Just so there must be something in the future more than history. It's all too easy to see the patterns repeating; much harder to see how it is possible to break free of those patterns which lead to hopelessness. Though of course really, the only way it happens is through Grace, without which we are doomed to pointless repetition.
Thank you Bob - very interesting post. I think a certain measure of melancholy is perfectly commensurate with our tragic, fallen circumstances in this world, which is not our true home (i.e. blind secular optimism isn’t the answer either). This certainly does not imply ‘depression and hopelessness’ regarding our spiritual lives, although it does point to the elusiveness of anything enduring and dependable in this precarious realm of imperfection and impermanence. In this respect, I would say that Schuon and Dávila are on the same page. Notwithstanding Christ’s redemptive sacrifice, I’m not sure that it has - in any way - served to ‘improve’ history or give us greater hope in anything profane that may advance the human condition . “My Kingdom is not of this world” (John 18:36).

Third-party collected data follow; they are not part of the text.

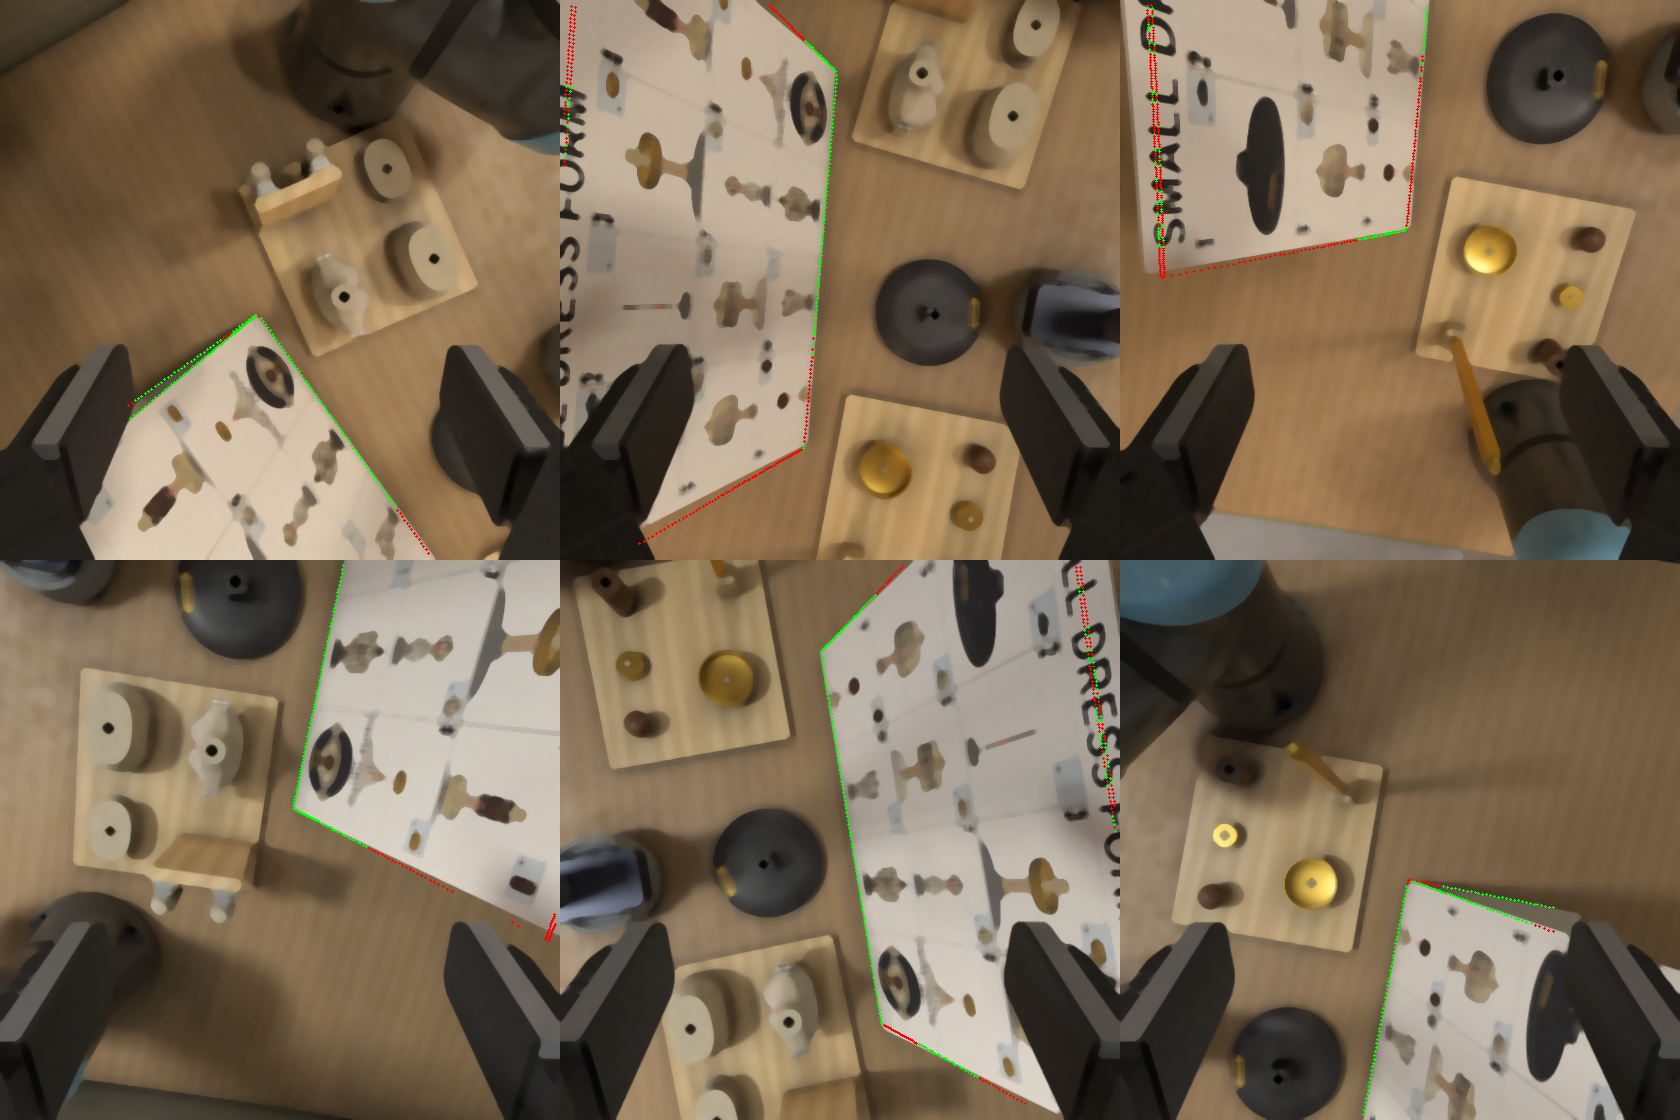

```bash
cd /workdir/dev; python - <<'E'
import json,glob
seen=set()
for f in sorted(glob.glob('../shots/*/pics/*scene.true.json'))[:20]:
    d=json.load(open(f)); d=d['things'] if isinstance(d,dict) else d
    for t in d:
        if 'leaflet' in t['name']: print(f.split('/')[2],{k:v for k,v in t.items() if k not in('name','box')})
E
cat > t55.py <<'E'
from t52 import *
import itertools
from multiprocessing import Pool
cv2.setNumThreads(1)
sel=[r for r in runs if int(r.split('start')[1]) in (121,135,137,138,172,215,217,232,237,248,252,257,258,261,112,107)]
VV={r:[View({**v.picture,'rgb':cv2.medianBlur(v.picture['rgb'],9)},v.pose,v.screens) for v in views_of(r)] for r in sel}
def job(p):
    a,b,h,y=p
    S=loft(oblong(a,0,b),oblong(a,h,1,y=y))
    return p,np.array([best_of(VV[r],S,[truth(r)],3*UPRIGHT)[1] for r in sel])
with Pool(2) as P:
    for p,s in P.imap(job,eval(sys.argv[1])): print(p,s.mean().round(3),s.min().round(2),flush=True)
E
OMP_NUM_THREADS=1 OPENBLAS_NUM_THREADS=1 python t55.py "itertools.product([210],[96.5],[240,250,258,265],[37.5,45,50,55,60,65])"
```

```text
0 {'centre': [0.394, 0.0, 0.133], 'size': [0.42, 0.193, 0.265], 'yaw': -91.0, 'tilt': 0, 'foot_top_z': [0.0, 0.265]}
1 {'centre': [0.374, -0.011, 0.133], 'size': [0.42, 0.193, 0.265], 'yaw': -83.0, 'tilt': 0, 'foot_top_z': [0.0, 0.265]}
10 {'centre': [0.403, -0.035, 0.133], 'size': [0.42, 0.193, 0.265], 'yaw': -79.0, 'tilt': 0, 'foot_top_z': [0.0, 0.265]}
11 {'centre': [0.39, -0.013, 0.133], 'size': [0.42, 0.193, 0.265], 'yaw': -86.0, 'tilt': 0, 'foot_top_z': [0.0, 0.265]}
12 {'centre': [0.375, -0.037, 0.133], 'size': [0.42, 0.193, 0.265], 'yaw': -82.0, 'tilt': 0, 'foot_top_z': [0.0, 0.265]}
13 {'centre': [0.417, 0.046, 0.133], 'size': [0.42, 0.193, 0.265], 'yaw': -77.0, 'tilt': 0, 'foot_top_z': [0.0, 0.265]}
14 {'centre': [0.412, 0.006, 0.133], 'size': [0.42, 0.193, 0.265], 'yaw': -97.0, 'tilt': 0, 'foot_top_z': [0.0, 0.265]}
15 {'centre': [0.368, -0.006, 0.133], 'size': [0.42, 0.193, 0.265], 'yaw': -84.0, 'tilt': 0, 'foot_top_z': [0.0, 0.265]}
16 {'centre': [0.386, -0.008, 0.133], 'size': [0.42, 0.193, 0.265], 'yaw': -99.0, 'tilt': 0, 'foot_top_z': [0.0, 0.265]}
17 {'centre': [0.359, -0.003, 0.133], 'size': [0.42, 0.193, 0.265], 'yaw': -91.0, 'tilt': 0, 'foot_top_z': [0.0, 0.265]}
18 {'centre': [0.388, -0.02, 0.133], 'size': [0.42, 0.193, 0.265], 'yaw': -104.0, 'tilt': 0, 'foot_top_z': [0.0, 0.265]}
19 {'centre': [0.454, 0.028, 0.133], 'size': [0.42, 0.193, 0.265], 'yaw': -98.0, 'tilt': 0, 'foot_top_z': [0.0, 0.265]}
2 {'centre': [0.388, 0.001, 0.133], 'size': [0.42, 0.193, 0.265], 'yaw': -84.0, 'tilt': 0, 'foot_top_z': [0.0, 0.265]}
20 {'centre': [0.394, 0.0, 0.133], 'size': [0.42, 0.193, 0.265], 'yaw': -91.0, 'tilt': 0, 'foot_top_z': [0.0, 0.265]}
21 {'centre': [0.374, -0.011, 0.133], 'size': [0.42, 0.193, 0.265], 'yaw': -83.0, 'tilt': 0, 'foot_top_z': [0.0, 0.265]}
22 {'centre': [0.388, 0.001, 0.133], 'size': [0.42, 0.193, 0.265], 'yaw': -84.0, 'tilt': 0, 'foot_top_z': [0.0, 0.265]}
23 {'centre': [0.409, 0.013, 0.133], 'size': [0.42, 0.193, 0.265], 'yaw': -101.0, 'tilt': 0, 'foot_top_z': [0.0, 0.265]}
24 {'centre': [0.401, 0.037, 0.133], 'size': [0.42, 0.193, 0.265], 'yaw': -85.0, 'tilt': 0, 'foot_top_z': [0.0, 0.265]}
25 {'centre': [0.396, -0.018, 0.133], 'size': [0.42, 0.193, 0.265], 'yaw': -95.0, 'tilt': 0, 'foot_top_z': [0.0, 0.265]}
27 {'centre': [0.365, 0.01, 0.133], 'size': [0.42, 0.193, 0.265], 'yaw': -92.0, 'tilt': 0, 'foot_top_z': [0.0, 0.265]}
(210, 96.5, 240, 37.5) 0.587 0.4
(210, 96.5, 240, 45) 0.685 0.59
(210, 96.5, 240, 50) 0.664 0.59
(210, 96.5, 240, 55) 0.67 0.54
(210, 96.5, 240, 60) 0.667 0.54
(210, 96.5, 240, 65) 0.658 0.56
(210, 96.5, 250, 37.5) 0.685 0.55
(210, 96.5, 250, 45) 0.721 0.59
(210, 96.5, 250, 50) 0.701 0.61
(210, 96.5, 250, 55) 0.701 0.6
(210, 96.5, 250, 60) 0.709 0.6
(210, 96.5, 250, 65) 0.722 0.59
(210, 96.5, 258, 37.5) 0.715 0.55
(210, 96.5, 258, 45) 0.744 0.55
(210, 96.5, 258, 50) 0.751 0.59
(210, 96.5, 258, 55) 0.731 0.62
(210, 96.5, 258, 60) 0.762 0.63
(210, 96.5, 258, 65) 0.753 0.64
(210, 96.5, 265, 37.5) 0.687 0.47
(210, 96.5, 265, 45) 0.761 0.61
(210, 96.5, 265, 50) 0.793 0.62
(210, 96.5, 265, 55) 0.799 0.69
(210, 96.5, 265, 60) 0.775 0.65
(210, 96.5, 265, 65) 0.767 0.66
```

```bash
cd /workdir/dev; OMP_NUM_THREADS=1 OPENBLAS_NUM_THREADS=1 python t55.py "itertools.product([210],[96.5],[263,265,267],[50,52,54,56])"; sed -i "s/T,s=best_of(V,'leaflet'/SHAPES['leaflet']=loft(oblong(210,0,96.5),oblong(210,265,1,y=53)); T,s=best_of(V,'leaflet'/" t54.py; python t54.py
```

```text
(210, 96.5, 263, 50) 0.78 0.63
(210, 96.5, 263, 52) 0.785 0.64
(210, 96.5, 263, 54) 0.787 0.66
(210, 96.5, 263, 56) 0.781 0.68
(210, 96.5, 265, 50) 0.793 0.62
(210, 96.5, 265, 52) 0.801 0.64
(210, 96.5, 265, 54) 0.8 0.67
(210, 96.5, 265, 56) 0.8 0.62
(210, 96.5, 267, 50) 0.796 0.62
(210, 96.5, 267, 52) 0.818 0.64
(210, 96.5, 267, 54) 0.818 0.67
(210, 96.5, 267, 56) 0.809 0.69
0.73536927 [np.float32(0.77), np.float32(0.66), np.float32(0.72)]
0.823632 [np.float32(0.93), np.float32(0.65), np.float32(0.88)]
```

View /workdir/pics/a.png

Let us live the militancy of Christianity with the good humor of the guerrilla fighter, not with the glumness of the entrenched garrison.
“Brethren, do our years last? They slip away day by day. Those which were, no longer are; those to come are not yet here. The former are past, the latter will come, only to pass away in their turn. Today exists only in the moment in which we speak. Its first hours have passed, the remainder do not yet exist; they will come, but only to fall into nothingness . . . Nothing contains constancy in itself. The body does not possess being: it has no permanence. It changes with age, it changes with time and place, it changes with illness and accident. The stars have as little constancy; they change in hidden ways, they go whirling through space . . . they are not steady, they do not possess being.
Nor is the human heart any more constant. How many thoughts disturb it, how many ambitions! How many pleasures draw it this way and that, tearing it apart! The human spirit itself, although endowed with reason, changes; it does not possess being. It wills and does not will; it knows and does not know; it remembers and forgets. No one has in himself the unity of being . . . After so many sufferings, diseases, troubles and pains, let us return humbly to that One Being. Let us enter into that city whose inhabitants share in Being itself.”
St Augustine of Hippo, ’Commentary on Psalm 121’.
Even in the immensity of space we feel caged. Mystery is the only infinity that does not seem like a prison.